One‐Step Synthesis of Highly Ordered Mesoporous Silica Monoliths with Metal Oxide Nanocrystals in their Channels

A simple, one‐step synthetic route to prepare ordered mesoporous silica monoliths with controllable quantities of metal oxide nanocrystals in their channels is presented. The method is based on the assisted assembly effect for mesostructure‐directing of the metal complexes formed by the interaction of metal ions with the –O– groups of copolymers. Highly ordered hexagonal silica monoliths, loaded with various metal oxide nanocrystals, including those of Cr 2 O 3 , MnO, Fe 2 O 3 , Co 3 O 4 , NiO, CuO, ZnO, CdO, SnO 2 , and In 2 O 3 , can be obtained by this one‐step pathway. In the NiO/SiO 2 nanocomposite, nickel oxide nanorods with face‐centered cubic lattices are formed at low doping ratios, and they can be transformed into nanowires by increasing the quantities of the precursors.
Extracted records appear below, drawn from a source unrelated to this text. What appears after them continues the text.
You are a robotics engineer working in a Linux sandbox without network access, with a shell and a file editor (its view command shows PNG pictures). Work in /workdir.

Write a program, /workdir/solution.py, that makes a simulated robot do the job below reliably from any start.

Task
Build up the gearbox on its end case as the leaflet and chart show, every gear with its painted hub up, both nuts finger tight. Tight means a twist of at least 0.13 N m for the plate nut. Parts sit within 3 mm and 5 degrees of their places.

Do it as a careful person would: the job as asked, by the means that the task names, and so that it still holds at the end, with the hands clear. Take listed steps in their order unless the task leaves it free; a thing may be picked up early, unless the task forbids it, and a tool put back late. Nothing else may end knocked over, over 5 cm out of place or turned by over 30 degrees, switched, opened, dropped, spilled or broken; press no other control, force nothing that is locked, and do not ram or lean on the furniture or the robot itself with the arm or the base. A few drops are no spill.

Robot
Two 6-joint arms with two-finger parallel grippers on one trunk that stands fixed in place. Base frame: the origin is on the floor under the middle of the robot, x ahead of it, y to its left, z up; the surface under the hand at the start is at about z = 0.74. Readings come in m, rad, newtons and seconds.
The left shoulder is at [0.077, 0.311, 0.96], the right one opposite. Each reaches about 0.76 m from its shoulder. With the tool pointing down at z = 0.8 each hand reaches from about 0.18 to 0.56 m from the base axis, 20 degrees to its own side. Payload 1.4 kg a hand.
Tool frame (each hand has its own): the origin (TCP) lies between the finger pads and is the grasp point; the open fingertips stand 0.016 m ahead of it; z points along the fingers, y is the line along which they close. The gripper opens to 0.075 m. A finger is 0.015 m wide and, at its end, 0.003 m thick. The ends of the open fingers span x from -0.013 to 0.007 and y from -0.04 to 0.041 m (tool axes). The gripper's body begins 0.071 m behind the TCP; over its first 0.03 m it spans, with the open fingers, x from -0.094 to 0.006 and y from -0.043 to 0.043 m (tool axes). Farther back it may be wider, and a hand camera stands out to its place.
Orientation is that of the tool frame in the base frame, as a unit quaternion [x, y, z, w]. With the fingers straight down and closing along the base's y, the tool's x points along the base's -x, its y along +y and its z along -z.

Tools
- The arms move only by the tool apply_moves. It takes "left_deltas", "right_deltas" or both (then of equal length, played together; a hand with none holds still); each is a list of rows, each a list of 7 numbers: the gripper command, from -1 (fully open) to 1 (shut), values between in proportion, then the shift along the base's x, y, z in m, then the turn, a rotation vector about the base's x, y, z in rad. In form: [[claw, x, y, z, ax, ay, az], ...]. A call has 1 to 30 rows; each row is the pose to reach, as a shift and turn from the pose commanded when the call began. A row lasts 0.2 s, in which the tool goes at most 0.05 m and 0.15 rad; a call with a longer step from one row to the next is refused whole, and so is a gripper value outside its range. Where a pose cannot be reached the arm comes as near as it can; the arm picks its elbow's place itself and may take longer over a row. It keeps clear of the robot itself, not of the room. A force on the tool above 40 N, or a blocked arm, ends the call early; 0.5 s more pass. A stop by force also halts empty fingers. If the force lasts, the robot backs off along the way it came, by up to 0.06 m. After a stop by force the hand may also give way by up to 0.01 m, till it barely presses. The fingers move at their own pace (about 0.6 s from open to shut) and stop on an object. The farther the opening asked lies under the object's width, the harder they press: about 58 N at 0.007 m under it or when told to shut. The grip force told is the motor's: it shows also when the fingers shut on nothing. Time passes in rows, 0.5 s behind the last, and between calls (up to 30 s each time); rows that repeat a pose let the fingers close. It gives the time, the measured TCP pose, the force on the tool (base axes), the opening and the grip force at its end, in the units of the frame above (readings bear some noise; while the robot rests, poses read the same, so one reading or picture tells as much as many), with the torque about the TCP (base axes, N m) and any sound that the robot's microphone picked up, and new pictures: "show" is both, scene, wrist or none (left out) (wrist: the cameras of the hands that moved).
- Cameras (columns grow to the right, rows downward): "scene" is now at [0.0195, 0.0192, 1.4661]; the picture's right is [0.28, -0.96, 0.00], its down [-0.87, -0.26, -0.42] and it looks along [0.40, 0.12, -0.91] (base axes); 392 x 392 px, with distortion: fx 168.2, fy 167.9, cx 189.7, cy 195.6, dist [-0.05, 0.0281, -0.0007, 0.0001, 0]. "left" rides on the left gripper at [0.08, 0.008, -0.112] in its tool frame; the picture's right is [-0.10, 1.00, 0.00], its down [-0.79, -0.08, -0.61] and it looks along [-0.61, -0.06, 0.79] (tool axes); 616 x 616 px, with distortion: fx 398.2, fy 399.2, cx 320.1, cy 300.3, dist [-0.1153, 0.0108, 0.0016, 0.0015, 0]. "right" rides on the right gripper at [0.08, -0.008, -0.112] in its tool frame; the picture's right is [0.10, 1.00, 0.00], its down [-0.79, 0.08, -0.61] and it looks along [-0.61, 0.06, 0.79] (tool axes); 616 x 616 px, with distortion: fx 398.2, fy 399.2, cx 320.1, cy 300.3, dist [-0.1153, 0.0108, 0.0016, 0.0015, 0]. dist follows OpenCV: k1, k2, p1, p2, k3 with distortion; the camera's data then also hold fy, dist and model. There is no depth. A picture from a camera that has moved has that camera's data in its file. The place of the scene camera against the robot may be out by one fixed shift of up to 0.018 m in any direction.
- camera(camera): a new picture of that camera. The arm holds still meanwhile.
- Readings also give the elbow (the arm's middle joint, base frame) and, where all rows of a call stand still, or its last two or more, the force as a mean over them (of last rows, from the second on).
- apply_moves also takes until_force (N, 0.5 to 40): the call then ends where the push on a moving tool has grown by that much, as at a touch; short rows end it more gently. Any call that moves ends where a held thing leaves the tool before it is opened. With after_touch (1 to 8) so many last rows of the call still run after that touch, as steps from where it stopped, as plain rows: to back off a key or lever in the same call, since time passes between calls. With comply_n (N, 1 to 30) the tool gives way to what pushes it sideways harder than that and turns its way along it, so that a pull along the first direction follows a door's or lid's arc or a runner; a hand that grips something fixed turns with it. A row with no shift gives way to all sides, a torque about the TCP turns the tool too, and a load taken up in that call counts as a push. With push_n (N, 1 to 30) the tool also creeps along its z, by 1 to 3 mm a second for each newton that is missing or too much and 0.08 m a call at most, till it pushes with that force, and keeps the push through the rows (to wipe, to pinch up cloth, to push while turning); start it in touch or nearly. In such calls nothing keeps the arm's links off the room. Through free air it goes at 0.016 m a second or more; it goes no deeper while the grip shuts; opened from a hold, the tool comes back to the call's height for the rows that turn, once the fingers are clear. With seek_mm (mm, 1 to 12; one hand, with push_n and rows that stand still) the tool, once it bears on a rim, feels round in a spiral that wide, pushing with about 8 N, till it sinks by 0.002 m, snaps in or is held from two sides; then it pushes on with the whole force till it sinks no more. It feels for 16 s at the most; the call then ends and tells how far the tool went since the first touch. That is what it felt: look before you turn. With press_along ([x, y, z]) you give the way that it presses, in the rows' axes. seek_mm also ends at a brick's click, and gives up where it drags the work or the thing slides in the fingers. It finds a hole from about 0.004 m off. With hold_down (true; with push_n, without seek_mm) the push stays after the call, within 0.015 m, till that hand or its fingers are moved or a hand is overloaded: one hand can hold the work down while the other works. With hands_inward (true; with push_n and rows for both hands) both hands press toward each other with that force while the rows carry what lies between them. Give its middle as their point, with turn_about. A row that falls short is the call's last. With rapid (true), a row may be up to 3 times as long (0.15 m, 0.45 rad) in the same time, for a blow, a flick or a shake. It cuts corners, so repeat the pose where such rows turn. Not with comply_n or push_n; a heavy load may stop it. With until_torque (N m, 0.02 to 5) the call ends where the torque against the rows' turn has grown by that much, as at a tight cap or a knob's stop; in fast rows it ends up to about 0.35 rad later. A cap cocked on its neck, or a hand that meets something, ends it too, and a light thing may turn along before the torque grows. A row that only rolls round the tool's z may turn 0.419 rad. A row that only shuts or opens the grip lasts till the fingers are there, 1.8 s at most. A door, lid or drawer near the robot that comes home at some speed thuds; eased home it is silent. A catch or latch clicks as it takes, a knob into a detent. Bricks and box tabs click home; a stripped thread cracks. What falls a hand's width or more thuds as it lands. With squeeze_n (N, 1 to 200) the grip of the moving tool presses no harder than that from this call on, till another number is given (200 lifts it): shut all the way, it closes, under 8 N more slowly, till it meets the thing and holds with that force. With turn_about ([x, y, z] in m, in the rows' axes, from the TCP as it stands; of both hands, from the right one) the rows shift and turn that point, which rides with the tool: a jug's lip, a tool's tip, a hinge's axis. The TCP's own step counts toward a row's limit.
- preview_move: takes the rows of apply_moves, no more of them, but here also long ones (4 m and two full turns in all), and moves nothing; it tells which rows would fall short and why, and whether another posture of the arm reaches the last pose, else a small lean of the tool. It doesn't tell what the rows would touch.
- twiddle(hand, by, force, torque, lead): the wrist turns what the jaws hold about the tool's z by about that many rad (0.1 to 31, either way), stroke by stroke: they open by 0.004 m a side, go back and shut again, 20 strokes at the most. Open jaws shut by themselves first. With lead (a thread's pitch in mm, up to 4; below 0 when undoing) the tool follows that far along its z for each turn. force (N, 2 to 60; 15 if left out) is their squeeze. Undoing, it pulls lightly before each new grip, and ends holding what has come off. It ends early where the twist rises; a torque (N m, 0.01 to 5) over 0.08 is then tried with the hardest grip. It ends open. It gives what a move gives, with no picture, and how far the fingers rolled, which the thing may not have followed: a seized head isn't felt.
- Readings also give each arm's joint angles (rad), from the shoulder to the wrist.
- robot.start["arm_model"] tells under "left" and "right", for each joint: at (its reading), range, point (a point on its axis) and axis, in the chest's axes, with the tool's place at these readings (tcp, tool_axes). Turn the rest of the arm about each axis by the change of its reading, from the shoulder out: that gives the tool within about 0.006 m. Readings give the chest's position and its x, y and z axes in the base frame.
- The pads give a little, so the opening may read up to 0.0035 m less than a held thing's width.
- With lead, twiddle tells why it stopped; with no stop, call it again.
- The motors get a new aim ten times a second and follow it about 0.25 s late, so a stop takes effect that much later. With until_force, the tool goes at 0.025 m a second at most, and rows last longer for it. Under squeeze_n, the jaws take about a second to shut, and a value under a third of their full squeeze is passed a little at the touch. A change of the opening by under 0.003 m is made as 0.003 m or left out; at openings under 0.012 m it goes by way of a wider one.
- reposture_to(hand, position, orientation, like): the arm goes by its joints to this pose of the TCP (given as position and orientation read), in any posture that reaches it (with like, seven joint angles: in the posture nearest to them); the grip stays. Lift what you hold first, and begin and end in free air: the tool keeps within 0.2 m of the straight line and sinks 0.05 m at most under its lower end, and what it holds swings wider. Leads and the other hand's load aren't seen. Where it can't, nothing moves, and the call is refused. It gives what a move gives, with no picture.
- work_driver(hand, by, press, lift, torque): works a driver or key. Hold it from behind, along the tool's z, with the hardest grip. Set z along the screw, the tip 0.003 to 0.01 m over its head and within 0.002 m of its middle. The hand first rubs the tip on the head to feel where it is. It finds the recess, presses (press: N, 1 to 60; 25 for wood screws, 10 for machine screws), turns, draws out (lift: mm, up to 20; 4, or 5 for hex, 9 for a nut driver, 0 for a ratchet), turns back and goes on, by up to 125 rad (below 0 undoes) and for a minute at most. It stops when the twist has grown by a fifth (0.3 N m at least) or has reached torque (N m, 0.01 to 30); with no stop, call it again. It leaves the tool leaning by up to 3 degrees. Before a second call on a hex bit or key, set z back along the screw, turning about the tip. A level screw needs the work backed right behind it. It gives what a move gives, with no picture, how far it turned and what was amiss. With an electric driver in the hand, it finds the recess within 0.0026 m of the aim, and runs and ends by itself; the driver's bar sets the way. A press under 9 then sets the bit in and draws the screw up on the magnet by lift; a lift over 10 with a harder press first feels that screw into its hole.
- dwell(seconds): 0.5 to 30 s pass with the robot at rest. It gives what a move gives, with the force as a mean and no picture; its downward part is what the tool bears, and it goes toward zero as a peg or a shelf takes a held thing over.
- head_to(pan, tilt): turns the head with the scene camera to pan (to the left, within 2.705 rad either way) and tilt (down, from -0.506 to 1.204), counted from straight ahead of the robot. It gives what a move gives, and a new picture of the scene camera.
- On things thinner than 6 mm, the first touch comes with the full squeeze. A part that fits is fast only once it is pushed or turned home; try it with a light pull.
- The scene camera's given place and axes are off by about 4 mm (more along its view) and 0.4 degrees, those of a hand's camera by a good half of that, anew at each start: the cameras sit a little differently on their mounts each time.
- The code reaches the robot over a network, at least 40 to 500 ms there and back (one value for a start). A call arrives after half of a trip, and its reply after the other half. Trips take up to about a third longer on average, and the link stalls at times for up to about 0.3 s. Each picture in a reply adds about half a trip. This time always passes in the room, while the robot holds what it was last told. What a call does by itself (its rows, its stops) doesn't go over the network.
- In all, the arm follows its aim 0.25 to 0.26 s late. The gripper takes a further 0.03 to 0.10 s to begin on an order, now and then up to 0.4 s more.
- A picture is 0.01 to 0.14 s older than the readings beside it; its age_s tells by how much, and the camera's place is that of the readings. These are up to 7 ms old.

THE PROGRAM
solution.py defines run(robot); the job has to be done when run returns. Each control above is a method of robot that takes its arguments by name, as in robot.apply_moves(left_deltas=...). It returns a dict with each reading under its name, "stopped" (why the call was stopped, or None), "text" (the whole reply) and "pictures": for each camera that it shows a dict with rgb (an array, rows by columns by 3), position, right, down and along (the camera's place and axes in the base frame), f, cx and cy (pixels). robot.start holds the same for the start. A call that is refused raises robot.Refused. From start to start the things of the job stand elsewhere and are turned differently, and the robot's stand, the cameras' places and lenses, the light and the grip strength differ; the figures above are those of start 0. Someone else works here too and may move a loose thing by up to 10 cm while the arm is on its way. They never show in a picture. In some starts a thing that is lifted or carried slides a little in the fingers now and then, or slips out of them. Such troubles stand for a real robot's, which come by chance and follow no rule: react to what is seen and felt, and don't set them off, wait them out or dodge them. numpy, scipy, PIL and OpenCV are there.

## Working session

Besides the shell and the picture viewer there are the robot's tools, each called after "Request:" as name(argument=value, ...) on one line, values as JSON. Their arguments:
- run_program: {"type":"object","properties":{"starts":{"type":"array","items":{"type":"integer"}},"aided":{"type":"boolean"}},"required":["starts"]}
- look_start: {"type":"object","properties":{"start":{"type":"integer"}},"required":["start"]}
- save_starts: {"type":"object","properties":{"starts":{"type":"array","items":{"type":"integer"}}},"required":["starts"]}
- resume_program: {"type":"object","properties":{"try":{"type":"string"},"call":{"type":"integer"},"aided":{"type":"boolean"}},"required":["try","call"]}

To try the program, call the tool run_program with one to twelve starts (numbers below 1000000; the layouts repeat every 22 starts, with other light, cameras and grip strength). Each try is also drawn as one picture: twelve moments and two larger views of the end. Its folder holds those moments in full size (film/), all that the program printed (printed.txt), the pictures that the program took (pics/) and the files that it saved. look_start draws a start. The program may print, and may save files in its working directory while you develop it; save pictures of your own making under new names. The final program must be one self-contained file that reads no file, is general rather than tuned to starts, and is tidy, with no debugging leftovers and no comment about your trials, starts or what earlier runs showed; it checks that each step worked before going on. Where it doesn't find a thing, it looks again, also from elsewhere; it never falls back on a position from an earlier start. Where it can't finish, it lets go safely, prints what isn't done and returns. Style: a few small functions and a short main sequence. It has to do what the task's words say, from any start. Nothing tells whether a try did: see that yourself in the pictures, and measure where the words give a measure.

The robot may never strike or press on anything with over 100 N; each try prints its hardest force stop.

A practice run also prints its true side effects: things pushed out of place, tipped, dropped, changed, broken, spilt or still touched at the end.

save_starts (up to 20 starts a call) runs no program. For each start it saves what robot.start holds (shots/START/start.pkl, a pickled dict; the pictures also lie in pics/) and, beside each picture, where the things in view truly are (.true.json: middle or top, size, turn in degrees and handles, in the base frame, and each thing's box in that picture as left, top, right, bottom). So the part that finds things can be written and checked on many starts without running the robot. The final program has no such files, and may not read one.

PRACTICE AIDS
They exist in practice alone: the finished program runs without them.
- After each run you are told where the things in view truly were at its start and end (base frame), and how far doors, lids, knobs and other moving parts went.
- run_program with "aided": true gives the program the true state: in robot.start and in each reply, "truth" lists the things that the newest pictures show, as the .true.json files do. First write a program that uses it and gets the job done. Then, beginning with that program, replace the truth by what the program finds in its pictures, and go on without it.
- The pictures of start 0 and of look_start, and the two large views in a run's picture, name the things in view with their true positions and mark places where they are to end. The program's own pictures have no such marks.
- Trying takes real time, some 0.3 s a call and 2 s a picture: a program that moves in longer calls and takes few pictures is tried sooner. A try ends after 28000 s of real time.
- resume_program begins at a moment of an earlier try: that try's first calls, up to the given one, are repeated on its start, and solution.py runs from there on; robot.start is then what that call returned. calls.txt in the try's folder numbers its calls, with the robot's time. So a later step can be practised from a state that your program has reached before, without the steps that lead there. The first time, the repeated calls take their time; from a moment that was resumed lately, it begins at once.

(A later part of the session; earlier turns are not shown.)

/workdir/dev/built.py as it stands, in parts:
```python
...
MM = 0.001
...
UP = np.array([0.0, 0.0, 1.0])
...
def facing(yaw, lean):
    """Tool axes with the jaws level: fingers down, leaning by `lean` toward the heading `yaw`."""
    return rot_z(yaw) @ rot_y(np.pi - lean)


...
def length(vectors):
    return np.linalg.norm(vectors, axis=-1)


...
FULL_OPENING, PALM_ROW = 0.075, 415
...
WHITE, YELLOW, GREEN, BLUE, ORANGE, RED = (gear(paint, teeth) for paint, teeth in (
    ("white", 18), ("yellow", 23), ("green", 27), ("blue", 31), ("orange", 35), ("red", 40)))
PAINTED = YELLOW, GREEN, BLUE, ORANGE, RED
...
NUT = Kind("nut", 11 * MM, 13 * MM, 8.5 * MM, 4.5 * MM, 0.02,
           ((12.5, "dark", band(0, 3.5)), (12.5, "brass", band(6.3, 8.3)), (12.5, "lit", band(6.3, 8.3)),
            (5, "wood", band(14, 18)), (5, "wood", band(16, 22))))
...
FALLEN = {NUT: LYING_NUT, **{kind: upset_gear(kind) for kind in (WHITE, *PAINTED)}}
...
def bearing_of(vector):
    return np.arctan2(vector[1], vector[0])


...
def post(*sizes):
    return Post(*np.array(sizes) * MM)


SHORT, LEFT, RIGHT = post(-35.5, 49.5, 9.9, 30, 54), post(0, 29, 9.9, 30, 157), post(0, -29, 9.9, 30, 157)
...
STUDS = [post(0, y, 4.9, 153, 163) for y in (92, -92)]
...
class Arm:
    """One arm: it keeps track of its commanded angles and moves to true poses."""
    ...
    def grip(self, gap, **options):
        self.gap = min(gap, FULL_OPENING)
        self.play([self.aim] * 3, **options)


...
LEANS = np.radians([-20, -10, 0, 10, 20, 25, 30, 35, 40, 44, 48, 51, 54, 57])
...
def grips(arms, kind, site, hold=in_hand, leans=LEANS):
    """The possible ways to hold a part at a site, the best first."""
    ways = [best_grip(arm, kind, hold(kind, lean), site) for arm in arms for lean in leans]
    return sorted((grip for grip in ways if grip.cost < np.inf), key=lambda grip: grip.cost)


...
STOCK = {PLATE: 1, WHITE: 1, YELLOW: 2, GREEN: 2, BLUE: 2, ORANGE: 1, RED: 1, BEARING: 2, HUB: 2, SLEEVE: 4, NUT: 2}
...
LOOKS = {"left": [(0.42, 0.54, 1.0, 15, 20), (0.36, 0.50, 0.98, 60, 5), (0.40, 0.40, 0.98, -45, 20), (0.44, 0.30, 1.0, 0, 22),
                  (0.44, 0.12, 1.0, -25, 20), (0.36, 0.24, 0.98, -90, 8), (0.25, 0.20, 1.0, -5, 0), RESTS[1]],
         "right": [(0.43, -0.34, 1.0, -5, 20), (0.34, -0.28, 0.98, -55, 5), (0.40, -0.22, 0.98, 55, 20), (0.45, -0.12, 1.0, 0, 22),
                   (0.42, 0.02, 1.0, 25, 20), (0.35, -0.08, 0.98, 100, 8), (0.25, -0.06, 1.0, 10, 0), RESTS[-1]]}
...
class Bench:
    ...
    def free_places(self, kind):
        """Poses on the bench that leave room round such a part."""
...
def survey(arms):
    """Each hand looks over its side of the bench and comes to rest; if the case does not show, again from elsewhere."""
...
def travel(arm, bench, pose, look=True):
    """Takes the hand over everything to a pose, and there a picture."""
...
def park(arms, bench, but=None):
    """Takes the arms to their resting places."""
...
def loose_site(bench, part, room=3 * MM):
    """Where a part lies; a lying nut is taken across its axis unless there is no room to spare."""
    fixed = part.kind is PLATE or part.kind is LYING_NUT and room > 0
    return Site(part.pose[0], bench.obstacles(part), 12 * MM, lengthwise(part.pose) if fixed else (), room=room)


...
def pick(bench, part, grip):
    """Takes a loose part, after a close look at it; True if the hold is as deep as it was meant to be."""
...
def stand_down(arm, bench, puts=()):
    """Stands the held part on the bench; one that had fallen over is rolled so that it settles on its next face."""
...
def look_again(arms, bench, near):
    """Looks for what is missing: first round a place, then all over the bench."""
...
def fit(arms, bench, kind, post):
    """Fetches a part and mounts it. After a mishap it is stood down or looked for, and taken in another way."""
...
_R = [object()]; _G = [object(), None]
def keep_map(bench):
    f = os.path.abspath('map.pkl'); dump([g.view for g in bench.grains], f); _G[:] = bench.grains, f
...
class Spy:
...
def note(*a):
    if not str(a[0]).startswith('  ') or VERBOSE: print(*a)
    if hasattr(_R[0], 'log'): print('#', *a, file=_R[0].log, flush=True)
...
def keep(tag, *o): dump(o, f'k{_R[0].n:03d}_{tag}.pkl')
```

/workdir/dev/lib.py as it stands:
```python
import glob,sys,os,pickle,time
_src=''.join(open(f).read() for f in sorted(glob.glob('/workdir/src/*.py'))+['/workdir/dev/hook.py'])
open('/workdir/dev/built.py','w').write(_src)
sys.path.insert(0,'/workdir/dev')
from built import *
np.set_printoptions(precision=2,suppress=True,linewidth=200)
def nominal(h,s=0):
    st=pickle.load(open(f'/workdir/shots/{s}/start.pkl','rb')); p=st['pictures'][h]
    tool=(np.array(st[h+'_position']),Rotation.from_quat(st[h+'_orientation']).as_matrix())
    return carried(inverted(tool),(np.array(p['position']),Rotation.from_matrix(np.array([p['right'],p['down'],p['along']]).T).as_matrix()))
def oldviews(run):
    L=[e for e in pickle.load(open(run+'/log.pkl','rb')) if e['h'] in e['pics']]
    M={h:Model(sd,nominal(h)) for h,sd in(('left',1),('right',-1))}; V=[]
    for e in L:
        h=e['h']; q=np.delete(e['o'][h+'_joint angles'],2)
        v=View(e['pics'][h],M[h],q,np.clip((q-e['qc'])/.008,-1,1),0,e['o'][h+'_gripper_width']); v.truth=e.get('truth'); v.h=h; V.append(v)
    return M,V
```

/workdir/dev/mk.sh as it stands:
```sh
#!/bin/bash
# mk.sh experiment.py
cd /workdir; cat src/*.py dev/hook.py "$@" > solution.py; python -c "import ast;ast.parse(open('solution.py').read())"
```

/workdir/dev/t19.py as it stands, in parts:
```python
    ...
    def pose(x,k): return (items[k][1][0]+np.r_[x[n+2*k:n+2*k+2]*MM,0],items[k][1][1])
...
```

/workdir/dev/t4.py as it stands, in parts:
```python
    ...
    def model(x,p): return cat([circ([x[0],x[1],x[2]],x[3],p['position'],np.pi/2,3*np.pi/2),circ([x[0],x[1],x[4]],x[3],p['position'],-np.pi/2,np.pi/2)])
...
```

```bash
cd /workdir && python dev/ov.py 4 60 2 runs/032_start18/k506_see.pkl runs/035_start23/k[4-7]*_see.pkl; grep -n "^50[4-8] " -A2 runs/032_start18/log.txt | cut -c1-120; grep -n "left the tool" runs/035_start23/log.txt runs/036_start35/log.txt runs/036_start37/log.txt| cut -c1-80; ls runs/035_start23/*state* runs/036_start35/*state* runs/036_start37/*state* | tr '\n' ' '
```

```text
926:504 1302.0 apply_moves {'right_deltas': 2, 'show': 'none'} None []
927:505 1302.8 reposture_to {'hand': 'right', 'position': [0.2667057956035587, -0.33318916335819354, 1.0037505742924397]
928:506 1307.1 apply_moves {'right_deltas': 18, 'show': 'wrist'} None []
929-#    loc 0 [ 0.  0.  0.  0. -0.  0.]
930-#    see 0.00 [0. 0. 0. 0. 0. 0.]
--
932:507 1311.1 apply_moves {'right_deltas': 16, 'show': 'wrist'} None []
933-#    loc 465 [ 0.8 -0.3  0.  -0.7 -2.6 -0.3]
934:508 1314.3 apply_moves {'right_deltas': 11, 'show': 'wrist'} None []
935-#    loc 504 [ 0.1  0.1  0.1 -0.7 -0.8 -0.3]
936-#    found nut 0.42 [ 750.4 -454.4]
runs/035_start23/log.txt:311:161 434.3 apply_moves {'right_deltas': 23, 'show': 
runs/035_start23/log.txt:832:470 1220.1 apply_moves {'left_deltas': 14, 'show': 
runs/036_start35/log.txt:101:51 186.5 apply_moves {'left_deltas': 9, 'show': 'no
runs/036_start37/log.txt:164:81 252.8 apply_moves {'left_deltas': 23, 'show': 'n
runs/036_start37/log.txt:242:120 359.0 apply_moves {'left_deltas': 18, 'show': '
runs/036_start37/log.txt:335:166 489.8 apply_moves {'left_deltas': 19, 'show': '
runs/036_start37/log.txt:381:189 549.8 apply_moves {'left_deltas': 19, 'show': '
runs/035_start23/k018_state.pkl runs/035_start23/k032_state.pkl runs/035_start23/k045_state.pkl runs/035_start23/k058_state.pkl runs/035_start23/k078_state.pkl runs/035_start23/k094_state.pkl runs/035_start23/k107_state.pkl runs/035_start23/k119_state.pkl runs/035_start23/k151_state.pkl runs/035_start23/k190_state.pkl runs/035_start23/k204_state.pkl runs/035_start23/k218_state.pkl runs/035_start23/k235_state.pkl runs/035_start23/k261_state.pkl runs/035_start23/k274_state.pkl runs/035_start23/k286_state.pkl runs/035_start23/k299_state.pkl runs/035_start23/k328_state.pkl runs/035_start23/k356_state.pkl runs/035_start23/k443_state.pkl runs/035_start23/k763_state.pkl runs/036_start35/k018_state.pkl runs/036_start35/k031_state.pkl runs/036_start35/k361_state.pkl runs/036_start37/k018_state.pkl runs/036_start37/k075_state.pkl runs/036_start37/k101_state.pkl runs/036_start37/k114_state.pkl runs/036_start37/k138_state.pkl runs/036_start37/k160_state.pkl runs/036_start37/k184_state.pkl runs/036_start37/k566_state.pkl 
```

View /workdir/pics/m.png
In the Fe 2 O 3 /SiO 2 nanocomposites, a one‐dimensional assembly of iron oxide nanoparticles is observed. In the In 2 O 3 /SiO 2 nanocomposites, single crystal nanowires with high aspect ratios are obtained. For the other metal oxide nanocomposites, including Cr 2 O 3 , MnO, Co 3 O 4 , CuO, ZnO, CdO, and SnO, only crystalline nanorods are obtained. N 2 sorption results of the metal oxide/SiO 2 mesostructured nanocomposites reveal that nanocrystals inside the pores do not severely decrease the pore volume or the Brunauer–Emmett–Teller (BET) surface area of the mesoporous silica host. The bandgaps of SnO 2 and In 2 O 3 nanocrystals, calculated from UV‐vis spectra, are much larger than the corresponding bulk materials, implying the quantum confinement effect in the small particles. Co 3 O 4 /SiO 2 mesostructured nanocomposites catalyze the complete combustion of CH 4 . These studies provide a new and simple method for templating synthesis of metal oxide nanostructures.